- The Washington Times - Tuesday, May 13, 2003

William D. Euille, who grew up in Alexandria’s public housing and attended its segregated schools, was elected mayor of the city on Tuesday.

Mr. Euille, a Democrat and City Council member, defeated five-term Republican council member William C. Cleveland and independent candidate Townsend A. Van Fleet in an election that solidified the Democrats’ hold on city leadership.

“Everyone keeps asking me, has it sunk in?” Mr. Euille said to a cheering crowd Tuesday night at the Radisson Hotel in Old Town. “I really don’t know yet. I’m on cloud nine.”

Mr. Euille, 53, who will be Alexandria’s first black mayor, recited a list of “firsts” in his life, including being one of the first students to attend T.C. Williams High School, which opened in 1965 as an integrated school, and being the first in his family to graduate from college.

“Now, another first: having the opportunity to serve in this city as Alexandria mayor, who happens to be African-American,” he said. Mr. Cleveland also is black. Mr. Van Fleet is white.

Unofficial returns showed Mr. Euille winning 52 percent of the vote in the three-way contest, which brought out about 20 percent of the city’s registered voters. He will replace Mayor Kerry J. Donley, also a Democrat, who is stepping down after seven years.

It was the Democrats’ night in Alexandria, where, in addition to retaining the mayor’s office, the party pulled off a sweep on the six-member council. The city is a Democratic stronghold, but officials said it has been several decades since the party held all City Council seats and the mayor’s job.

During the campaign, Mr. Euille promoted his ability to build consensus in a city that is becoming increasingly diverse. On the issue of open space, he favors dedicating a portion of property tax revenue for buying and preserving green space.

Mr. Euille weathered criticism during the campaign for supporting development projects, including the U.S. Patent and Trademark Office headquarters being built near the King Street Metro stop. He also called for tax relief for city homeowners, including expanding a program to help seniors pay tax bills, but he did not go as far as his opponents in his proposals to limit taxes.

During the campaign, Mr. Cleveland and several Republican council candidates criticized Mr. Euille and other Democrats, saying they failed to protect homeowners from property tax increases. Mr. Cleveland had proposed capping real estate tax bills.

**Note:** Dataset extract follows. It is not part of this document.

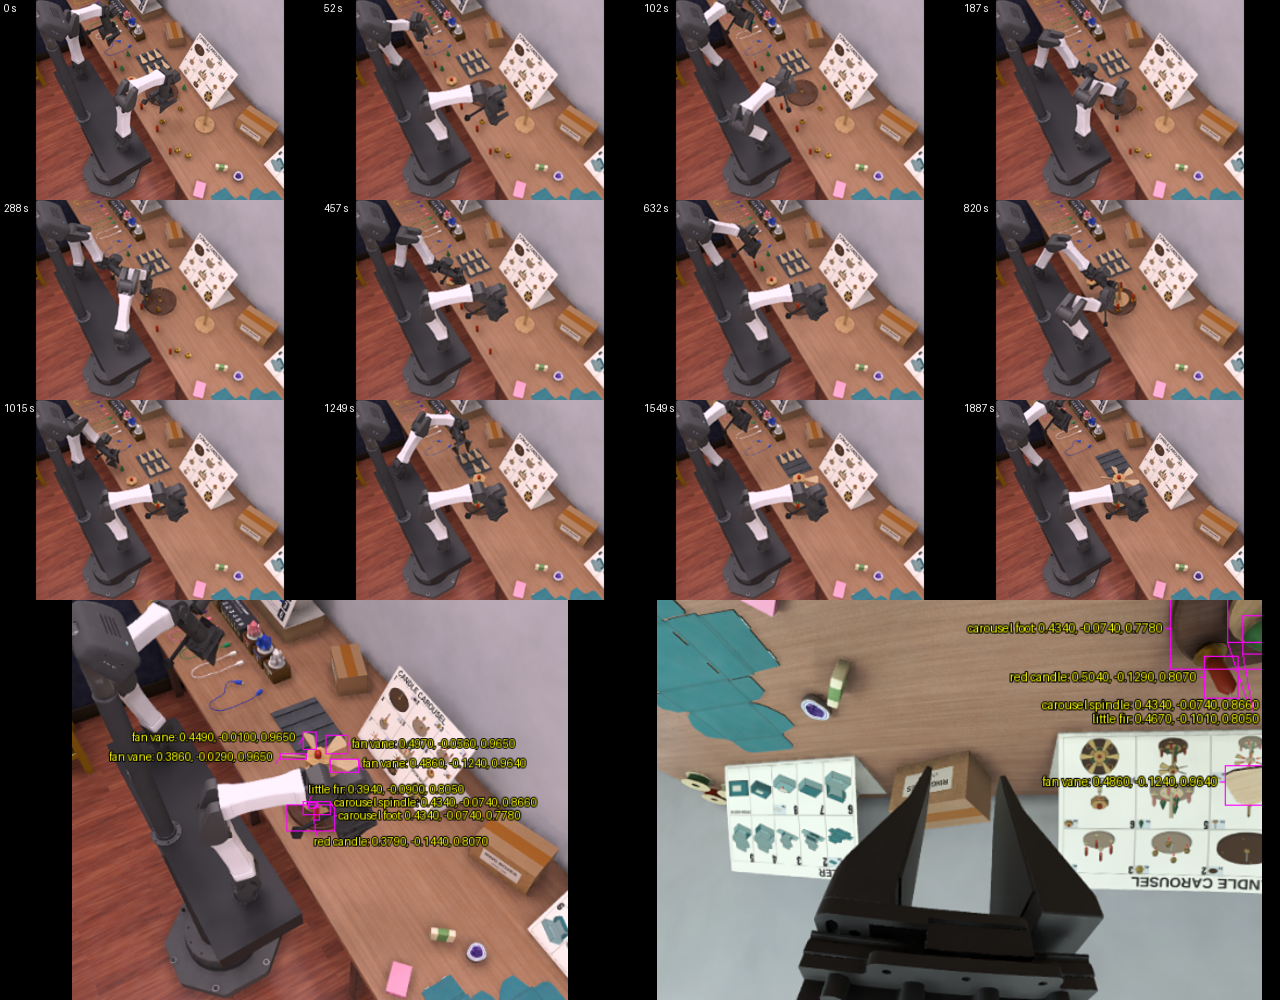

On Tuesday night, Mr. Cleveland, 54, remained upbeat, saying that his campaign had pushed his opponent to adopt some of the Republican’s stands, particularly on tax relief and in slowing down the city’s rapid development.

“It was a great campaign,” Mr. Cleveland said by phone from Joe Theismann’s Restaurant, where his supporters had gathered. “I’m glad to see that the Democrats and the people of Alexandria picked up on the platform that our campaign pushed forward.”

Mr. Euille’s campaign highlighted his hometown roots, and some voters interviewed at polling places yesterday said that the message resonated with them. Mr. Euille owns a general contracting business in Alexandria and spent a decade on the School Board before being elected to the City Council in 1994.

“He’s from this area, and I like the fact he’s a self-made man. It sets a good example for other Alexandrians,” said Sean Brown, 36, an adult-education teacher for Alexandria public schools.